Avrebbe potuto essere la partita del suo addio anticipato ma Stefano Cuoghi ha rinsaldato la sua panchina. Con un punto all’attivo dopo quattro gare sembrava inevitabile il cambio di modulo e la proposizione dell’annunciato 4-3-3 ma alla fine il tecnico modenese non ha rinnegato il suo passato, proponendo ancora una volta il 3-5-2 che rappresenta ormai un marchio di fabbrica delle sue formazioni. Sul campo è arrivata la risposta del gruppo: “La squadra ha avuto una buona reazione dal punto di vista caratteriale ed abbiamo giocato meglio di altre partite. Tengo a sottolineare che non abbiamo rischiato praticamente mai, tanto che non c’è stata una sola parata del nostro portiere”.
Il vero torto della Paganese è stato quello di avere gettato alle ortiche le occasioni giuste per centrare il possibile 2-0: “Avevamo l’ansia addosso dopo le ultime tre gare perse in malo modo. In queste settimane sono state dette tante cose non giuste sul nostro conto e non sono state riconosciute alcune prove di buon livello. Come gioco, ad esempio, avevamo fatto ancora meglio con la Reggina, che peraltro a mio avviso è una signora squadra”.

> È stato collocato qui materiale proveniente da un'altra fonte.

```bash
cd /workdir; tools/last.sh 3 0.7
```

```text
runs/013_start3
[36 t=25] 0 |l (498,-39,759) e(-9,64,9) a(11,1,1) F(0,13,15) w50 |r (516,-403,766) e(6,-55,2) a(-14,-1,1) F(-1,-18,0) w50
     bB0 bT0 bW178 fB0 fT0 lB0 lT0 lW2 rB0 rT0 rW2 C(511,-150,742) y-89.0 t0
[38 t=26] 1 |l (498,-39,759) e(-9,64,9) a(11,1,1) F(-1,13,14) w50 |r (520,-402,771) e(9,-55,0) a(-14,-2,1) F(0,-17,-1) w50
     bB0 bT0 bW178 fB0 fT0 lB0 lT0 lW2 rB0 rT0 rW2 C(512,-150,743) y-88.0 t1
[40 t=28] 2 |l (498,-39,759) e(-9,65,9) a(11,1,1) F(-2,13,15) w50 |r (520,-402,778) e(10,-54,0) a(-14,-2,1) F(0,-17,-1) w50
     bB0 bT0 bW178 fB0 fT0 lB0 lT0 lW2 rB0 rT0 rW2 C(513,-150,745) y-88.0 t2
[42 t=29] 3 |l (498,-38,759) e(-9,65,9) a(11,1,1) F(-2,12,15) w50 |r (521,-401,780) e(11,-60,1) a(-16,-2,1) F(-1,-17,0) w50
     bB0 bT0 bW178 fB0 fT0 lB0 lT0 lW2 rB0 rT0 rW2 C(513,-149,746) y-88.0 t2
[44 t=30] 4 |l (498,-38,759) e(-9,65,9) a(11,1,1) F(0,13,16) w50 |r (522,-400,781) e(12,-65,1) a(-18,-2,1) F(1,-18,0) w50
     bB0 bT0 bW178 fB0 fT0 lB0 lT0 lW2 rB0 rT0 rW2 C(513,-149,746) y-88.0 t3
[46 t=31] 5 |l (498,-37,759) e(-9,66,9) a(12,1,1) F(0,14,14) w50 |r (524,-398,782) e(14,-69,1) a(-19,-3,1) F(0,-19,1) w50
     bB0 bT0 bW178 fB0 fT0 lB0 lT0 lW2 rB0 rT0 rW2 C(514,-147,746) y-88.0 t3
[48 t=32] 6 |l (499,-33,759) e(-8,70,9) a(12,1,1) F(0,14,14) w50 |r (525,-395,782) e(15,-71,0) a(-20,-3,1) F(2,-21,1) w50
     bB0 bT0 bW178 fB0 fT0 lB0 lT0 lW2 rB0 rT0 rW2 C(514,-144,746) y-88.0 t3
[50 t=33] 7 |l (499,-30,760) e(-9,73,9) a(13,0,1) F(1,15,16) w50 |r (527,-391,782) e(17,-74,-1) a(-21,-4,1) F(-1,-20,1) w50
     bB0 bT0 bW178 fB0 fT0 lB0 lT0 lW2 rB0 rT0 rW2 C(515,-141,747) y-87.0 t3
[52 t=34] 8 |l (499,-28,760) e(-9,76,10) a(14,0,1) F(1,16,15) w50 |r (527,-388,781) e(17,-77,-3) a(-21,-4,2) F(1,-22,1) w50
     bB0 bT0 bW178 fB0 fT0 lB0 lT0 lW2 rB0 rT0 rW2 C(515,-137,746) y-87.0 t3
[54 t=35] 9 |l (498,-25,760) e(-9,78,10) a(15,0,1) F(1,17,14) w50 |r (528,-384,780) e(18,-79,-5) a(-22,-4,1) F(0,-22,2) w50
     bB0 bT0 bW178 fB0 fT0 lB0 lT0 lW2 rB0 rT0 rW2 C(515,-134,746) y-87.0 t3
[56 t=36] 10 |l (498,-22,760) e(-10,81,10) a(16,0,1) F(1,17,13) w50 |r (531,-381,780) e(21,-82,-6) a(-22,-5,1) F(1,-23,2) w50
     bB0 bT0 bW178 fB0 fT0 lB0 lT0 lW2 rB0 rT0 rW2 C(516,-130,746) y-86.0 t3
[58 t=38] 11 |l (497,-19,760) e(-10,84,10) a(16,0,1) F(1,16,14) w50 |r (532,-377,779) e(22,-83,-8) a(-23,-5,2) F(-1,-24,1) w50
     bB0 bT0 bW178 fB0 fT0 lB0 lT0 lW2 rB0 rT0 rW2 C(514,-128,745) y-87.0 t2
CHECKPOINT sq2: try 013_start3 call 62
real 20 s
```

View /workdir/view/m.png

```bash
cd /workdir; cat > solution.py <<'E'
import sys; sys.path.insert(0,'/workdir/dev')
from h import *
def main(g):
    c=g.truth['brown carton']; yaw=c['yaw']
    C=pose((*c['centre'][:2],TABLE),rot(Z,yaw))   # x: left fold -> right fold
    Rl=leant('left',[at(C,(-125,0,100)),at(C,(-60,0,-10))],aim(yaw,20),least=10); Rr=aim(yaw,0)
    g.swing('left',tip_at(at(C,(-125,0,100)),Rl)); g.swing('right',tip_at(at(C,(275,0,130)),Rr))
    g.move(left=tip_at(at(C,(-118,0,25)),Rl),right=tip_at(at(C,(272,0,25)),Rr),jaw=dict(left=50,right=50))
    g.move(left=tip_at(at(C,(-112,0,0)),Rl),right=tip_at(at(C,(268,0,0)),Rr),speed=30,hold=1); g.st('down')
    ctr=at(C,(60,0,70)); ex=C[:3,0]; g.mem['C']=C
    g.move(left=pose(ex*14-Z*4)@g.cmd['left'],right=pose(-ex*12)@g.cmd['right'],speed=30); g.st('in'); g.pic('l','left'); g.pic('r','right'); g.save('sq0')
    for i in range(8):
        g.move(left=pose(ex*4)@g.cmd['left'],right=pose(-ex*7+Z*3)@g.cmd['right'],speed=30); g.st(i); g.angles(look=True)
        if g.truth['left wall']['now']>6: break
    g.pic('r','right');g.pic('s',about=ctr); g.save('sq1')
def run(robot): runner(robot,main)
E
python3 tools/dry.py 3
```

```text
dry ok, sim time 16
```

La soddisfazione è mitigata proprio dagli errori che avrebbero potuto consentire al Messina di raggiungere in extremis il pareggio: “Abbiamo portato a casa il risultato ma sbagliando troppe occasioni da gol. Eravamo messi bene in campo, ho visto tanto sacrificio da parte dei ragazzi ma non si possono sprecare tutte quelle opportunità in contropiede. Avremmo potuto pagare quegli errori con gli interessi. È vero, lo ripeto: dopo le ultime tre sconfitte avevamo tanta paura addosso ma non basta a giustificare quelle imprecisioni”.
Cuoghi ha poi dedicato un pensiero al suo passato in riva allo Stretto: “Per abitudine non parlo mai degli avversari, ma per Messina città ed i suoi tifosi straordinari faccio un’eccezione. Il giallorosso mi è rimasto nel cuore dopo due anni indimenticabili. Ho chiesto ai dirigenti avversari di salutarmi idealmente Messina. Adesso si gioca al San Filippo ma l’atmosfera del vecchio “Celeste” era il massimo della vita”.